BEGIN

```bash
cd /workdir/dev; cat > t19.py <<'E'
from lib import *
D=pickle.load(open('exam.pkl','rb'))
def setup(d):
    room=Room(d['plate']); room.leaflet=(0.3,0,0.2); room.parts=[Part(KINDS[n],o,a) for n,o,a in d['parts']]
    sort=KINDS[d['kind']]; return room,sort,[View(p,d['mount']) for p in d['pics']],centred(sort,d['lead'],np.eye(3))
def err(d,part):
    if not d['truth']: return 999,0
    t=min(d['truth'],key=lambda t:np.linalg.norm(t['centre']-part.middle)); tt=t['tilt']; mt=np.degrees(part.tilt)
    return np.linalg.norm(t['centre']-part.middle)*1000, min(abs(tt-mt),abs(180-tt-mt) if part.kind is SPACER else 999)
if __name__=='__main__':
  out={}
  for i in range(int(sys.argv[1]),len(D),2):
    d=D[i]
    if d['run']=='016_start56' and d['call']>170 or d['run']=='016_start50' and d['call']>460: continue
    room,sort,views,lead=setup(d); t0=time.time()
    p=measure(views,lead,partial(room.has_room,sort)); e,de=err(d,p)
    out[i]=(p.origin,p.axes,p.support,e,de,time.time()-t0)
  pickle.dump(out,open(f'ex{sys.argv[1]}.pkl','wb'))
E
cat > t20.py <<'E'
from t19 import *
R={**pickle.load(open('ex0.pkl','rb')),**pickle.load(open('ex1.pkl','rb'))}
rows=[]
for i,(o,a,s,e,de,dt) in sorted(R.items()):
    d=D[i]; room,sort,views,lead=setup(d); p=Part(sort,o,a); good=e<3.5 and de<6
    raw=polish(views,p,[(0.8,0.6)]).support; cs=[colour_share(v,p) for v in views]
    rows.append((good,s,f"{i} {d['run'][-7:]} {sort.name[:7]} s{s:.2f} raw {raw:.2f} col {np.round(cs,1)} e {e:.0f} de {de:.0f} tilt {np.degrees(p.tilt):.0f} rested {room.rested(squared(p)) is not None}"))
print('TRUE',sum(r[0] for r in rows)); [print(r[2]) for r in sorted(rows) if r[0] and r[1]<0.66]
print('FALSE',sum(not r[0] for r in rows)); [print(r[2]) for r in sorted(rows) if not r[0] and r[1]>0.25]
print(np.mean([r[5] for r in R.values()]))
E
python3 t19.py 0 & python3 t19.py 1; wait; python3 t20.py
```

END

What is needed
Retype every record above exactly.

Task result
```bash
cd /workdir/dev; cat > t19.py <<'E'
from lib import *
D=pickle.load(open('exam.pkl','rb'))
def setup(d):
    room=Room(d['plate']); room.leaflet=(0.3,0,0.2); room.parts=[Part(KINDS[n],o,a) for n,o,a in d['parts']]
    sort=KINDS[d['kind']]; return room,sort,[View(p,d['mount']) for p in d['pics']],centred(sort,d['lead'],np.eye(3))
def err(d,part):
    if not d['truth']: return 999,0
    t=min(d['truth'],key=lambda t:np.linalg.norm(t['centre']-part.middle)); tt=t['tilt']; mt=np.degrees(part.tilt)
    return np.linalg.norm(t['centre']-part.middle)*1000, min(abs(tt-mt),abs(180-tt-mt) if part.kind is SPACER else 999)
if __name__=='__main__':
  out={}
  for i in range(int(sys.argv[1]),len(D),2):
    d=D[i]
    if d['run']=='016_start56' and d['call']>170 or d['run']=='016_start50' and d['call']>460: continue
    room,sort,views,lead=setup(d); t0=time.time()
    p=measure(views,lead,partial(room.has_room,sort)); e,de=err(d,p)
    out[i]=(p.origin,p.axes,p.support,e,de,time.time()-t0)
  pickle.dump(out,open(f'ex{sys.argv[1]}.pkl','wb'))
E
cat > t20.py <<'E'
from t19 import *
R={**pickle.load(open('ex0.pkl','rb')),**pickle.load(open('ex1.pkl','rb'))}
rows=[]
for i,(o,a,s,e,de,dt) in sorted(R.items()):
    d=D[i]; room,sort,views,lead=setup(d); p=Part(sort,o,a); good=e<3.5 and de<6
    raw=polish(views,p,[(0.8,0.6)]).support; cs=[colour_share(v,p) for v in views]
    rows.append((good,s,f"{i} {d['run'][-7:]} {sort.name[:7]} s{s:.2f} raw {raw:.2f} col {np.round(cs,1)} e {e:.0f} de {de:.0f} tilt {np.degrees(p.tilt):.0f} rested {room.rested(squared(p)) is not None}"))
print('TRUE',sum(r[0] for r in rows)); [print(r[2]) for r in sorted(rows) if r[0] and r[1]<0.66]
print('FALSE',sum(not r[0] for r in rows)); [print(r[2]) for r in sorted(rows) if not r[0] and r[1]>0.25]
print(np.mean([r[5] for r in R.values()]))
E
python3 t19.py 0 & python3 t19.py 1; wait; python3 t20.py
```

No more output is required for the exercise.